Many of U though that I’m very unapproachable and weird, but did U guys even understand that I’m more AFRAID to mix around with U guys compared to acting Arrogant in front of U? Did U guys even undergo the torture that I had gone through? Why is it that a 4 year old like me had to go through all this when others are still under the care and protection of their parents?

Is it really fair to me to be treated like that?

I always hope that someone will come and save me one day, bring me away from the pain that the Devil had planted into my memories… But now I think it’s just too late already, cos whatever things people dos and done in front or around me, every little things and actions, things they said or unsaid, reminded me of my past, my pathetic past… I just can’t run away from this devilish feeling inside me…

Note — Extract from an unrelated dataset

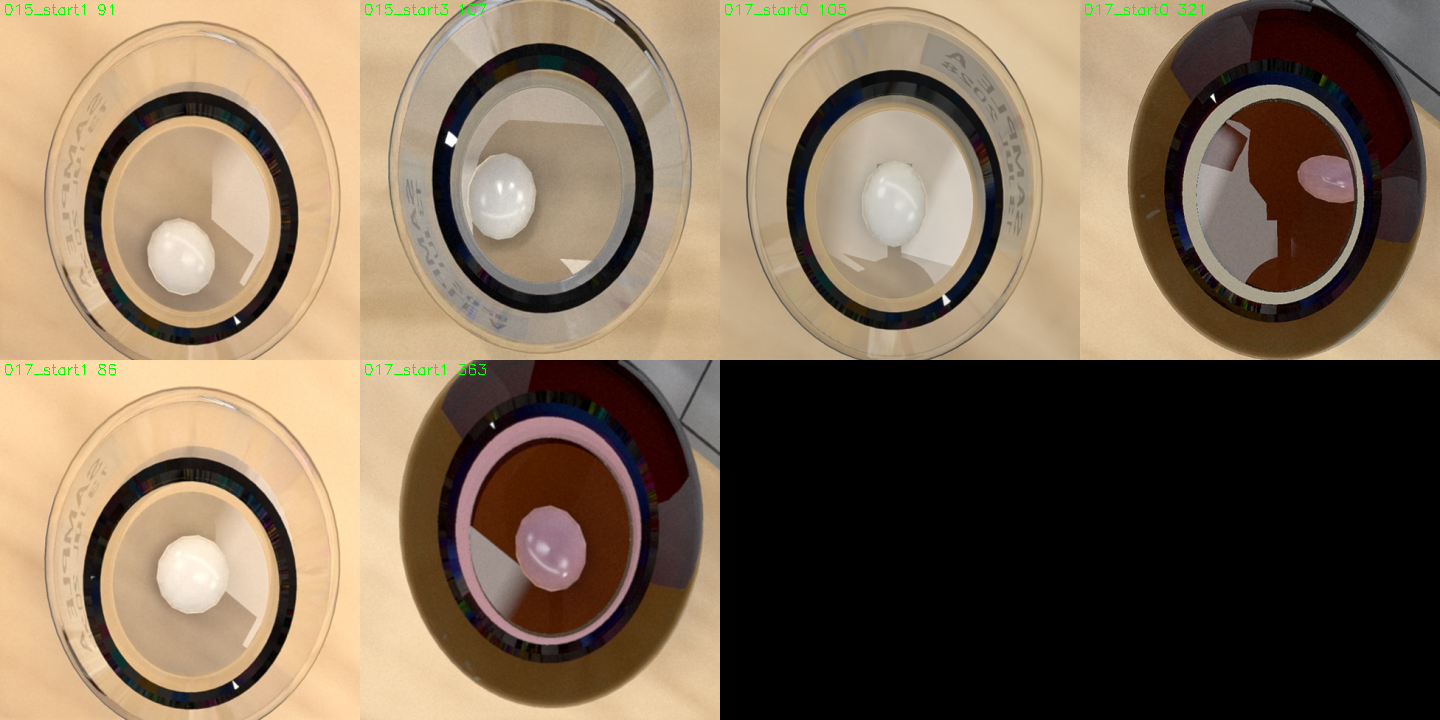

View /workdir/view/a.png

I had been tortured by my memories, even when I’m sleeping. Really hope that there is someone there to help me…. I had been praying every night, every moments that someone will even notice and help me…What I need is just one helping hand, just one help hand… Is it that difficult? My face is soaked with tears every night, until I’m so used to it that I don’t even know whether am I crying…

I tried very hard to control my temper, and I did it… I tried not to release it on anyone cos’ I don’t want my friends and family members to get hurt… I had controlled it so well that no one even found out that I do have temper… But because of this, I was mostly bullied by others, no matter where or when… But I just ignored, cos I know that the damage they done to me is not even HALF the damage compare to my strength if I really used it on them…

But when I know that I got a chance to come into ITE College East to study Nitec In Nursing in Jan 2007, I was so happy that I promised myself no matter what, I must complete the course with flying colours and to know more friends… Never did I know again that this is when I can NO LONGER suppress my temper anymore… Thanks to SITI JAMILAH from JR0701A, U are very powerful, so powerful and tricky that U can RELEASE my temper which I tried to suppress all these years with just the strength of your fingertips…

I tried to suppress myself after that, telling myself that since I can control myself in the past, why can’t I control it again… I’m not going to let this Bitch get what she wants. I’m going to control myself… I can make it, I can make it… But U know what, whenever I tried to control myself, the slashes on my right hand keeps reminding me about the accident in 2.1, that I shouldn’t let her off so easily… What do U think? Should I let her off just like that and am I going to live with this scar forever in my life?

I tried very hard to be a nice guy, so that I can go back to the society and be myself again… I really really want to be accepted by the Society again. But why is there always one or two little “part time” clowns or monkeys available around me. Don’t they know that they are making my life very miserable? I just wanted to settle down, and live peacefully and quietly somewhere…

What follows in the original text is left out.